As the song goes from decades ago, “when will we ever learn; when will we ever learn?” I always feel like I should be a responsible citizen of the world, Jew, mother and wife, professional, etc. and know what is going on in the world. Our 18 year-old-son, who is definitely a Current Events Junkie, makes sure I know what is happening on our planet in its various corners. The sad part is that inevitably I am depressed and ask myself why I have just subjected myself to yet more stories of abuse, extremism and lack of understanding of what this thing we call humanity is really all about. That’s when the words that so remind us all of Peter. Paul and Mary and so many others of that “can’t we fix this world” era become the ever-present refrain in my head.

So last week in my dutiful attempt to keep up with the news, I read about Sahar Majid, this seemingly lovely and intelligent young Pakistani woman who dared to walk outside of her house in Western clothing and had to deal with the stares and statements of disapproval that greeted her wherever she went. Then there is ten-year-old Nujood Ali, the Yemenite girl who is now known everywhere for having obtained a divorce – AT TEN YEARS OF AGE, in case you missed that little fact. Then there is the case of Israel Meir Kin, who has decided NOT to give his wife a Jewish divorce and then go and marry another woman in this country! Brandeis changes its mind about honoring Ayaan Hirsi Ali, who has become an extremist on the other side, being very anti-Moslem. Then to top off my week of recreational reading, I open The Jerusalem Report (my absolutely favorite magazine in the world) to read about the war between Jews who protect a very right wing notion of Israel at all costs and those who have responded as anti-Zionists as well articulated by Tibor Krausz. And of course then there is the entanglement of Ukraine and Russia to address. And so it continues….

This week I think I am returning to my NO NEWS OR MEDIA diet for a bit of a rest. With catching up after Pesach, there won’t be much reading time to worry about anyway I guess.

We as Jews teach that the Second Temple was destroyed because of Sinat Chinam (causeless hatred bringing so much pain to others), though I was just informed that members of our religiously observant Jewish community are ardently teaching that it was destroyed because of basketballs being thrown on Shabbat or Yom Tov (inside an Eruv mind you!)…. Who knew they even played basketball in those times? By the way, there are indeed texts about ball playing, materials of which they are made, engaging in meaningless activity, issues of cleanliness and impurity and such in the Gemara to be fair, but stay with me here…. I totally understand and respect that there are members of our larger religious Jewish community who accept this restriction on Shabbat and Yom Tov as activity that is not appropriate for that day. My point is that the abuses cited here are not appropriate ANY DAY and we should be as passionate and strict about teaching that to ALL of our community members!!
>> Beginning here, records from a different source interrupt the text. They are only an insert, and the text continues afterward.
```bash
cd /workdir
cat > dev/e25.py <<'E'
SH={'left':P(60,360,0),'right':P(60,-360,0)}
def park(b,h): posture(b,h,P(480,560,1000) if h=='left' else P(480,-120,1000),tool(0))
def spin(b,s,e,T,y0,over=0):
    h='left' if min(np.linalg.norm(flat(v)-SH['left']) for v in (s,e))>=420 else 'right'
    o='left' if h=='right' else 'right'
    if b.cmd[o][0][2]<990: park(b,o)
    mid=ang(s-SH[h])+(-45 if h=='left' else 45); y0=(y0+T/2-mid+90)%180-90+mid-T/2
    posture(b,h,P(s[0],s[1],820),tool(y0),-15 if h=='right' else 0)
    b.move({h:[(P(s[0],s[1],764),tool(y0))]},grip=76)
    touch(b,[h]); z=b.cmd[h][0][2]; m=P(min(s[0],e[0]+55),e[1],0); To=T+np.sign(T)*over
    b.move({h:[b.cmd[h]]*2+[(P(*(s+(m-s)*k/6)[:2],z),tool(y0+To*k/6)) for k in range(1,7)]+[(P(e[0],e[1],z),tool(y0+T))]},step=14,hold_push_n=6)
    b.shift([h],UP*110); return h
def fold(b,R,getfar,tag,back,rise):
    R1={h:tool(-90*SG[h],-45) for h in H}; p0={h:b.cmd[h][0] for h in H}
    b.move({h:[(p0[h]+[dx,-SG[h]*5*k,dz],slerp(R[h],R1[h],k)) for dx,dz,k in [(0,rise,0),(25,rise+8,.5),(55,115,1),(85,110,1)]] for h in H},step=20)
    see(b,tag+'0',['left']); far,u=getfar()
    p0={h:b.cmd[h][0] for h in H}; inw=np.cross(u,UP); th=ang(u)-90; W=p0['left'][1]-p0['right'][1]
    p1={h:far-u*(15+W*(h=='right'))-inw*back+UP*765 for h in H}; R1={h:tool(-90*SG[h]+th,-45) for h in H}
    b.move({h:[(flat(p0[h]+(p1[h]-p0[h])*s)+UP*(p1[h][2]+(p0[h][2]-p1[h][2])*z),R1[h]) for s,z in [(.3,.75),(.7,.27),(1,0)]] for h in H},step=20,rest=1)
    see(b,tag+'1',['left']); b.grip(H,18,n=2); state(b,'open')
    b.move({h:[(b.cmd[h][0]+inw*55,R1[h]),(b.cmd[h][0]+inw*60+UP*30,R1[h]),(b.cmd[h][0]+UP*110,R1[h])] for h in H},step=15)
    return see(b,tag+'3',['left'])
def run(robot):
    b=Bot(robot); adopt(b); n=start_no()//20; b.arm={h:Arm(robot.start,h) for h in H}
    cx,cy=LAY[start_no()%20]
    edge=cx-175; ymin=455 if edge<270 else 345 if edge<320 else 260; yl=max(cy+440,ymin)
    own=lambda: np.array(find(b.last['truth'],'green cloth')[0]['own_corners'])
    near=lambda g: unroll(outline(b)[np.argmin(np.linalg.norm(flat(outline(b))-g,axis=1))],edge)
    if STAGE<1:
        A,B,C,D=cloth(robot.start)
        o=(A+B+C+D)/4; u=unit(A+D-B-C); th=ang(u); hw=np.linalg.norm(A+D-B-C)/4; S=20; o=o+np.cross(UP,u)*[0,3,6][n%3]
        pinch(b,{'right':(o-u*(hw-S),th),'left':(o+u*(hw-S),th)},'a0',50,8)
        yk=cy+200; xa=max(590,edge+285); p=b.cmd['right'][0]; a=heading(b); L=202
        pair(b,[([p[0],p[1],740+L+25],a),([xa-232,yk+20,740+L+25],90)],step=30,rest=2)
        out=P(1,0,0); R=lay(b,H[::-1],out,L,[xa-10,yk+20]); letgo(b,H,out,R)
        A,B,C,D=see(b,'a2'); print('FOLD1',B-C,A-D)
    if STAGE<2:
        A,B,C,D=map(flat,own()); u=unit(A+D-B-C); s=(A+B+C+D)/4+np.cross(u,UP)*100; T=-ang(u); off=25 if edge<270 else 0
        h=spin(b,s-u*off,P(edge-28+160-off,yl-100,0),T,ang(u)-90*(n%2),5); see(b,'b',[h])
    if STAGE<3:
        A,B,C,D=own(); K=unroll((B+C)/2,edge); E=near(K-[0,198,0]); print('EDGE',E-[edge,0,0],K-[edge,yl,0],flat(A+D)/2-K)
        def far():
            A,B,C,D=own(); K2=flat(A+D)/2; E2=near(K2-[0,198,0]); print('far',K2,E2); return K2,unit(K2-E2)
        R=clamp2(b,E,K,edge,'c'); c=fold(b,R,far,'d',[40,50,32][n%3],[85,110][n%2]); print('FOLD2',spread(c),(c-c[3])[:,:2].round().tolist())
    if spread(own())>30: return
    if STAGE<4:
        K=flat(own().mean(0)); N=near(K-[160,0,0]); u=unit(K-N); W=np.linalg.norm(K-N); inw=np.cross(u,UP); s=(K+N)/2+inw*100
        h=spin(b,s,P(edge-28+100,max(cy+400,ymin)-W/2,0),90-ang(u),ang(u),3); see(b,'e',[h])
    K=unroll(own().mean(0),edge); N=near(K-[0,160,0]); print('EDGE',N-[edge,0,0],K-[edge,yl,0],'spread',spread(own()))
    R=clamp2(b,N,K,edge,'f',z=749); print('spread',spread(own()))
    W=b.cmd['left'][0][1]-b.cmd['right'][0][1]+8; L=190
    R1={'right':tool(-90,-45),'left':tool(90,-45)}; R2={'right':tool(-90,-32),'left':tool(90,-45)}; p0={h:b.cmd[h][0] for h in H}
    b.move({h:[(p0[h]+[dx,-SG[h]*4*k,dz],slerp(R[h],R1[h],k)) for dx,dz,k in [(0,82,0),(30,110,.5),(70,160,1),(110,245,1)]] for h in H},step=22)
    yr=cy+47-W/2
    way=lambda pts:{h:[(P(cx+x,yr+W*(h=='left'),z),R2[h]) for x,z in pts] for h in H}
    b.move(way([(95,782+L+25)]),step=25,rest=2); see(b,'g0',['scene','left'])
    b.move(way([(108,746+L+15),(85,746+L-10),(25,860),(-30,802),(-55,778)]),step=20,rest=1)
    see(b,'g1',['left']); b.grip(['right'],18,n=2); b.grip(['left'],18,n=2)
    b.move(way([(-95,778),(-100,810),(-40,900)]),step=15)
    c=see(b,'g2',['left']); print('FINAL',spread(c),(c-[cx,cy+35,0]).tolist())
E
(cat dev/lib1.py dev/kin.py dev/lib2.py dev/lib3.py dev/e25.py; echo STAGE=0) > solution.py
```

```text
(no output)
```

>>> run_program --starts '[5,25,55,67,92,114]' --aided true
The question I am posing is why is there not absolute outrage unanimously in the Orthodox community about Mr. Kin’s practice of leaving his WIFE as an Agunah – chained woman – while he goes off for a wedding with another woman (and by the way, I want to know -- what was SHE thinking?!?!?!) Why are there not more Moslems publicly decrying the abuses of women that seem to be an accepted part of daily life in many predominately Moslem countries all too often? Why isn’t every RELIGIOUS ORGANIZATION and community with leaders who are known to be sex offenders not publicly denouncing them? I am sad when I hear about anyone who is so ANTI-ANY RELIGION as an entire system, because I do believe that religion can and often does bring out the best in us. However, when it does not, there needs to be a clear and serious acknowledgement of this factor and our community leaders, whoever they are, MUST speak out about these challenges to the well-being of all of us collectively!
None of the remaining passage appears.